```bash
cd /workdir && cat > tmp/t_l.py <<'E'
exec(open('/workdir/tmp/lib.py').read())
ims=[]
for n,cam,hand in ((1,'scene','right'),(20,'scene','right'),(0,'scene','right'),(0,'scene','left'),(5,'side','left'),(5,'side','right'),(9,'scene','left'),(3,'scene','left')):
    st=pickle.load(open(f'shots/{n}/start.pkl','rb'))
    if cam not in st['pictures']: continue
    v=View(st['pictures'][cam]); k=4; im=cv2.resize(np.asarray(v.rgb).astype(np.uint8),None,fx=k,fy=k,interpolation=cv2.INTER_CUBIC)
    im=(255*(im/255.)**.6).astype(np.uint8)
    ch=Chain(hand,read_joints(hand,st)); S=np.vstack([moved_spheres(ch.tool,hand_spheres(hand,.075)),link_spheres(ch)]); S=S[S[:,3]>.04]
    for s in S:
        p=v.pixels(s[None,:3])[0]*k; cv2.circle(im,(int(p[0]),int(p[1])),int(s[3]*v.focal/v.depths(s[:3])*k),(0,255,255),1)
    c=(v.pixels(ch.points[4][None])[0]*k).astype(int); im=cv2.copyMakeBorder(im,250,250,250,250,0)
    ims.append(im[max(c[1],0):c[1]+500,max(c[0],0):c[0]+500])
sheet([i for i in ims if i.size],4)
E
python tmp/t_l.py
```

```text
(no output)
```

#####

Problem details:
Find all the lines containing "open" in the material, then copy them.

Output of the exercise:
exec(open('/workdir/tmp/lib.py').read())
    st=pickle.load(open(f'shots/{n}/start.pkl','rb'))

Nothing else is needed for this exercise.